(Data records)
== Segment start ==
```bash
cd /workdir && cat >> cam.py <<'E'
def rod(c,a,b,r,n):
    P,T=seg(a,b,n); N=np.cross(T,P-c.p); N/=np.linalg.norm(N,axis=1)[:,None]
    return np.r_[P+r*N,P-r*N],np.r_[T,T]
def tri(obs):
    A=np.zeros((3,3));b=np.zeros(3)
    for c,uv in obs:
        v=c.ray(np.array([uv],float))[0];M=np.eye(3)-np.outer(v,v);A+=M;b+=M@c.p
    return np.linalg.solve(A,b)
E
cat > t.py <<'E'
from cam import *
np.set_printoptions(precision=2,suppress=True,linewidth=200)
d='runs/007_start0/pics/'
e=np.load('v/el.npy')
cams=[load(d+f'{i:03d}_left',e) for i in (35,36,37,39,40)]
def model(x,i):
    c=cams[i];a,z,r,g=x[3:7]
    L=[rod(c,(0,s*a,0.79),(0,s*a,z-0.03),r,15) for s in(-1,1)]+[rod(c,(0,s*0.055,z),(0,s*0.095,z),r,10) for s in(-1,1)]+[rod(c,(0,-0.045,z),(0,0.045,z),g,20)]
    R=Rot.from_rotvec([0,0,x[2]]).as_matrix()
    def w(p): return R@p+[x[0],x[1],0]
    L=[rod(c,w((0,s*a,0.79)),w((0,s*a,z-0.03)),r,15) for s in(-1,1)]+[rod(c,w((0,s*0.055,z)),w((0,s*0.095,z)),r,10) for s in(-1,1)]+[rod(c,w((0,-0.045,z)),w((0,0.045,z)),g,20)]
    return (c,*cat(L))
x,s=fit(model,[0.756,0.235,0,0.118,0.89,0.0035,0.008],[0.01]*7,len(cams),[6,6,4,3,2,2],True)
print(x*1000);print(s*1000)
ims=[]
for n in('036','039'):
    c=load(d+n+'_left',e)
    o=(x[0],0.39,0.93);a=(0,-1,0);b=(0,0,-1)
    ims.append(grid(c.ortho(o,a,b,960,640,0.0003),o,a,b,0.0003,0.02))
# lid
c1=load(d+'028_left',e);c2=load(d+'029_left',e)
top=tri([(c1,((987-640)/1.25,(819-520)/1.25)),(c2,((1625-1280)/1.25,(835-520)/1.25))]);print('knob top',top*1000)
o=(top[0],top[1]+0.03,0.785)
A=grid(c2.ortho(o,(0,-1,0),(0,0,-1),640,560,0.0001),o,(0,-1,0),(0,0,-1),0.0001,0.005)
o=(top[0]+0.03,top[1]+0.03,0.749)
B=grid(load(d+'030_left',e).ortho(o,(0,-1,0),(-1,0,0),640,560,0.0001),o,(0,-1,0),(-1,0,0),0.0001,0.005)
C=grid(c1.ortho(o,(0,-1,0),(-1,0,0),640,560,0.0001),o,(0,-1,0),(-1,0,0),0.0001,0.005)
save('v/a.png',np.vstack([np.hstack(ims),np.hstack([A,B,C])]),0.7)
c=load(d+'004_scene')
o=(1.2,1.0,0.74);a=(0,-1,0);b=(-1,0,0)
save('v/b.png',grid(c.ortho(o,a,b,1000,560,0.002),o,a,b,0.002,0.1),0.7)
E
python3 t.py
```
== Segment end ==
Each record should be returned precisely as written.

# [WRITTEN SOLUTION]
```bash
cd /workdir && cat >> cam.py <<'E'
def rod(c,a,b,r,n):
    P,T=seg(a,b,n); N=np.cross(T,P-c.p); N/=np.linalg.norm(N,axis=1)[:,None]
    return np.r_[P+r*N,P-r*N],np.r_[T,T]
def tri(obs):
    A=np.zeros((3,3));b=np.zeros(3)
    for c,uv in obs:
        v=c.ray(np.array([uv],float))[0];M=np.eye(3)-np.outer(v,v);A+=M;b+=M@c.p
    return np.linalg.solve(A,b)
E
cat > t.py <<'E'
from cam import *
np.set_printoptions(precision=2,suppress=True,linewidth=200)
d='runs/007_start0/pics/'
e=np.load('v/el.npy')
cams=[load(d+f'{i:03d}_left',e) for i in (35,36,37,39,40)]
def model(x,i):
    c=cams[i];a,z,r,g=x[3:7]
    L=[rod(c,(0,s*a,0.79),(0,s*a,z-0.03),r,15) for s in(-1,1)]+[rod(c,(0,s*0.055,z),(0,s*0.095,z),r,10) for s in(-1,1)]+[rod(c,(0,-0.045,z),(0,0.045,z),g,20)]
    R=Rot.from_rotvec([0,0,x[2]]).as_matrix()
    def w(p): return R@p+[x[0],x[1],0]
    L=[rod(c,w((0,s*a,0.79)),w((0,s*a,z-0.03)),r,15) for s in(-1,1)]+[rod(c,w((0,s*0.055,z)),w((0,s*0.095,z)),r,10) for s in(-1,1)]+[rod(c,w((0,-0.045,z)),w((0,0.045,z)),g,20)]
    return (c,*cat(L))
x,s=fit(model,[0.756,0.235,0,0.118,0.89,0.0035,0.008],[0.01]*7,len(cams),[6,6,4,3,2,2],True)
print(x*1000);print(s*1000)
ims=[]
for n in('036','039'):
    c=load(d+n+'_left',e)
    o=(x[0],0.39,0.93);a=(0,-1,0);b=(0,0,-1)
    ims.append(grid(c.ortho(o,a,b,960,640,0.0003),o,a,b,0.0003,0.02))
# lid
c1=load(d+'028_left',e);c2=load(d+'029_left',e)
top=tri([(c1,((987-640)/1.25,(819-520)/1.25)),(c2,((1625-1280)/1.25,(835-520)/1.25))]);print('knob top',top*1000)
o=(top[0],top[1]+0.03,0.785)
A=grid(c2.ortho(o,(0,-1,0),(0,0,-1),640,560,0.0001),o,(0,-1,0),(0,0,-1),0.0001,0.005)
o=(top[0]+0.03,top[1]+0.03,0.749)
B=grid(load(d+'030_left',e).ortho(o,(0,-1,0),(-1,0,0),640,560,0.0001),o,(0,-1,0),(-1,0,0),0.0001,0.005)
C=grid(c1.ortho(o,(0,-1,0),(-1,0,0),640,560,0.0001),o,(0,-1,0),(-1,0,0),0.0001,0.005)
save('v/a.png',np.vstack([np.hstack(ims),np.hstack([A,B,C])]),0.7)
c=load(d+'004_scene')
o=(1.2,1.0,0.74);a=(0,-1,0);b=(-1,0,0)
save('v/b.png',grid(c.ortho(o,a,b,1000,560,0.002),o,a,b,0.002,0.1),0.7)
E
python3 t.py
```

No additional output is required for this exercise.